Андрей Савельевич вздохнул только. Ну вот что ты с ним будешь делать? Твёрдо держится отрок. Оно-то вроде и недурно, однако же времена настают такие, что гибкости требуют, а гибкости в сыночке не видать – в отца пошёл, стало быть. Эх, не сломали бы!..
«На всё воля Божья, – смиренно подумал Андрей Савельевич. – А только ежели его кому и ломать, так не мне. Пусть его растёт, силы набирается, крепости – авось не хрустнет, когда придёт его час».
– Будет тебе ответ, – пообещал он.
– Пускай бы Ванька Долгопятый сперва ответил, – слегка осмелев, изрёк предерзкий отрок. – Не я к нему драться полез – он ко мне. Вот и получил, чего искал. Ты мне сам давеча сказывал про святого равноапостольного князя Александра Невского. Кто к нам с мечом придёт…
– Святого Александра Невского ты пока оставь, – перебил Андрей Савельевич, коему ныне было не до споров. У него имелось к сыну срочное дело, говорить о котором прямо он не хотел. Приходилось искать окольных путей; сыскать их было немудрено, да вот только поймёт ли сын его намёки? – Что Долгопятого сын своему отцу наплёл, того я не ведаю и ведать не хочу. Но вот ежели бы, к примеру, из моих крестьян кто за меня вступился – на войне либо в каком ином лихом деле, – я б ему после, как себе, доверял. И постарался бы так всё устроить, чтоб спасителю моему через храбрость его никакого худа не было. Вон, возьми хоть дядьку Захара.

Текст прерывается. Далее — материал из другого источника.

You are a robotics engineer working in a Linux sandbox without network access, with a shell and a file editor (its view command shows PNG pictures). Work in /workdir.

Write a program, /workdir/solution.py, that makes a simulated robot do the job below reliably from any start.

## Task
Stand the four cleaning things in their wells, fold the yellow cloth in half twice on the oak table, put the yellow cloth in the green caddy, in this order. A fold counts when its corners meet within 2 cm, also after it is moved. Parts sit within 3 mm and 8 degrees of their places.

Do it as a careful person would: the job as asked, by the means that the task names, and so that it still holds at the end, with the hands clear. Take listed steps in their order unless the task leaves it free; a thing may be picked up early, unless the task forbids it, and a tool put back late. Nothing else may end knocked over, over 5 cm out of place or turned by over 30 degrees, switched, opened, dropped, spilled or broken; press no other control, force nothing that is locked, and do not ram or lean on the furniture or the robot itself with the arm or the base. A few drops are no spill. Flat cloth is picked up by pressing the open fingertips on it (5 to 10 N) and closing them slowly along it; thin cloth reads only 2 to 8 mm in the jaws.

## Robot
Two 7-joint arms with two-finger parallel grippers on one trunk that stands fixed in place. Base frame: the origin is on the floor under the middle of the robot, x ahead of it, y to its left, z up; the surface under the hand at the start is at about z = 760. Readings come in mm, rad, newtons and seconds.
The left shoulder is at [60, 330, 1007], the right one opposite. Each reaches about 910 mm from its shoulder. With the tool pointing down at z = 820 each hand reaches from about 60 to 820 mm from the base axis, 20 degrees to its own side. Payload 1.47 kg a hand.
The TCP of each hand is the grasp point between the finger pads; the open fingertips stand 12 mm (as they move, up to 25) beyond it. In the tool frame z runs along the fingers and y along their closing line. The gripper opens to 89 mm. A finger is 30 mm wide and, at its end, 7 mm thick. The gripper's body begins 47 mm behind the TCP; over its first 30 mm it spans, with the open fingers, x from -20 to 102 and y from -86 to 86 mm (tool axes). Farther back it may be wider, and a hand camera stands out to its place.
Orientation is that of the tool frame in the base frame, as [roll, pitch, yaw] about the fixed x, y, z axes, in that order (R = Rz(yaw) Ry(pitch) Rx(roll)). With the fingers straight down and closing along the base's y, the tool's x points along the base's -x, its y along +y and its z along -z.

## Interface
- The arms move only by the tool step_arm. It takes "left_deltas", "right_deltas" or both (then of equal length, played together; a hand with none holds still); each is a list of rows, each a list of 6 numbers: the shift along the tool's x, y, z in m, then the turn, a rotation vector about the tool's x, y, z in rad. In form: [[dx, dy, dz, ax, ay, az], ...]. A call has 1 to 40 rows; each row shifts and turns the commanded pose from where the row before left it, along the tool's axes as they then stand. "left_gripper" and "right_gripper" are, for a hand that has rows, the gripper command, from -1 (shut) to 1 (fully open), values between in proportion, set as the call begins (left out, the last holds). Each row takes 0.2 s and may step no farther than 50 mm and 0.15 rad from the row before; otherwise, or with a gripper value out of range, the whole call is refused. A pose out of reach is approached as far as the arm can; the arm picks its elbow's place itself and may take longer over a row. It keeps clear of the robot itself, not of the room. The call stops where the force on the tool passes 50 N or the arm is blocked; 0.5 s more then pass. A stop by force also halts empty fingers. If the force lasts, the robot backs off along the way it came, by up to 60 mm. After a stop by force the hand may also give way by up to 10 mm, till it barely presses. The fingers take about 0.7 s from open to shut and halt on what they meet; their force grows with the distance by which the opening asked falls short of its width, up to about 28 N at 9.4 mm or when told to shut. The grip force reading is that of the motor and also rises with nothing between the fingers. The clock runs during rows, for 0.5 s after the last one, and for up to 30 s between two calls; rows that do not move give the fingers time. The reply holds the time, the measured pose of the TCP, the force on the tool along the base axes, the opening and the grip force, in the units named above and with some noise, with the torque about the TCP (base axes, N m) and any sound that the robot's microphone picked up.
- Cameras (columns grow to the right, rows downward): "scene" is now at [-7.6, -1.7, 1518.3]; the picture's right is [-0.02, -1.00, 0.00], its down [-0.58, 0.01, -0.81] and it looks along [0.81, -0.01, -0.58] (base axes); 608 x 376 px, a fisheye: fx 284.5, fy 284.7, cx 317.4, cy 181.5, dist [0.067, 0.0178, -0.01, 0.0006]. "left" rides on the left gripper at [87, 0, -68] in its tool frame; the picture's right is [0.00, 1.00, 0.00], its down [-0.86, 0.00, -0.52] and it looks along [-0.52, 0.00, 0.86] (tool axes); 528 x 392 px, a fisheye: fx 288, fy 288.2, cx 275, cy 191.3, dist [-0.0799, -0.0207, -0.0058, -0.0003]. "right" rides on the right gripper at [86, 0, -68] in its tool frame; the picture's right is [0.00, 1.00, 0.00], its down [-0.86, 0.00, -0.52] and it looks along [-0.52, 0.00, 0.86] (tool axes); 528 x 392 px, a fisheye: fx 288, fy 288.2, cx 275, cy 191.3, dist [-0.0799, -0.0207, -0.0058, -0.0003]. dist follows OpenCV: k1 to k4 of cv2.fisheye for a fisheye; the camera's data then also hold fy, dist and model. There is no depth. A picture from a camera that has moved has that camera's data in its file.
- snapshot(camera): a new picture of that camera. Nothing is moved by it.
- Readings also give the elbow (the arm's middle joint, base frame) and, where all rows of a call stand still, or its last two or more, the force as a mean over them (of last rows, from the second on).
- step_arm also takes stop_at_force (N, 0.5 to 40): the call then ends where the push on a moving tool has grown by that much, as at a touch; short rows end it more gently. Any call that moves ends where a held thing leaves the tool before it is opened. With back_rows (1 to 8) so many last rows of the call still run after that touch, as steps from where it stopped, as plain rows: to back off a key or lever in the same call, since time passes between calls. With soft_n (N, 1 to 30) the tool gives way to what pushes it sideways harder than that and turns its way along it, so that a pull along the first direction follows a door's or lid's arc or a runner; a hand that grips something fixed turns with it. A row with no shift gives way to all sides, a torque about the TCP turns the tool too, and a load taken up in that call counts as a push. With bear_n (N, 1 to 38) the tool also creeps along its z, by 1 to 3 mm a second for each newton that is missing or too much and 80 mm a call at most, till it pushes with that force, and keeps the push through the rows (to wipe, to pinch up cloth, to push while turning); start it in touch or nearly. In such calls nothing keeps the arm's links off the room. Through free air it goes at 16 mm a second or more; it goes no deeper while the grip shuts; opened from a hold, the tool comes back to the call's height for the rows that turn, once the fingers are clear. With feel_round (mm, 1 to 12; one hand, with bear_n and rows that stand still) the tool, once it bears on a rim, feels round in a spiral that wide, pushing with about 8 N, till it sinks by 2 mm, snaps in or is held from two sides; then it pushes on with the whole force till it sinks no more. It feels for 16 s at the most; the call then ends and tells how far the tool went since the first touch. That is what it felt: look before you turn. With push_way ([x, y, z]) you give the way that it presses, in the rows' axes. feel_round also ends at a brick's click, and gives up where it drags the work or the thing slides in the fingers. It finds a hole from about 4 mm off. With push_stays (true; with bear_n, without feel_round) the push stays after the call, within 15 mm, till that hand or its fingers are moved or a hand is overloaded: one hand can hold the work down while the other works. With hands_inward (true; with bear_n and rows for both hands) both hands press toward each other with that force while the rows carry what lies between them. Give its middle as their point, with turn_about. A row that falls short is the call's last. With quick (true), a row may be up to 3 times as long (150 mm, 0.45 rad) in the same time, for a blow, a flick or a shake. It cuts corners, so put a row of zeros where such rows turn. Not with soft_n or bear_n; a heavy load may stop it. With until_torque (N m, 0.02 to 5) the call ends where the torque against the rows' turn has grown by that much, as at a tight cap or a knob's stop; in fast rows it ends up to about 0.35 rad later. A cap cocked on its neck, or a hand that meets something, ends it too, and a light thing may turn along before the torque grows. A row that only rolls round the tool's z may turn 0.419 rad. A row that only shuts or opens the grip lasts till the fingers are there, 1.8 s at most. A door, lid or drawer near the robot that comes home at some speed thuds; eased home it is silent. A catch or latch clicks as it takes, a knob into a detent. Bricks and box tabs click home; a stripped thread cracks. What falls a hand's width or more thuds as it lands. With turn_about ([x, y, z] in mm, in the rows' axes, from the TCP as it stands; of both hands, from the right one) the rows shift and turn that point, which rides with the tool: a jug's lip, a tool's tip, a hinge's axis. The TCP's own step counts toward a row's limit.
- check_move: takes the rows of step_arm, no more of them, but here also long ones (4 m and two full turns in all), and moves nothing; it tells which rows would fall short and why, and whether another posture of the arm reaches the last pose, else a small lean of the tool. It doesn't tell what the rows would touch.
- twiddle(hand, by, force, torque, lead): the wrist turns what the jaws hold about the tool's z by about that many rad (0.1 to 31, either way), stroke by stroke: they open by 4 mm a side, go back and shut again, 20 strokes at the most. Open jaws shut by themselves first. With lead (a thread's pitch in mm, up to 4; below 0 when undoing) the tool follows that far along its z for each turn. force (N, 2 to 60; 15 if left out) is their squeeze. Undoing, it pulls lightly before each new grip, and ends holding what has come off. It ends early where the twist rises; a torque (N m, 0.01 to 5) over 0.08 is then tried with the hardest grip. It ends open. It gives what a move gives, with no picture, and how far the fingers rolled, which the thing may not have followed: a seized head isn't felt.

Знаешь, откуда у него рубец сабельный на щеке? Кабы не он, снесла бы та сабля мою головушку, и быть бы тебе тогда круглым сиротой. Он мне столько раз жизнь спасал, что и не сосчитаешь. Да и я ему, если припомнить, тоже. Для дворянина в походе верный слуга – наипервейшее дело.
Он покашлял в кулак, отхлебнул ещё квасу и, расправив усы, продолжал свою речь, которую сын, судя по низко опущенной голове, очень даже хорошо понимал.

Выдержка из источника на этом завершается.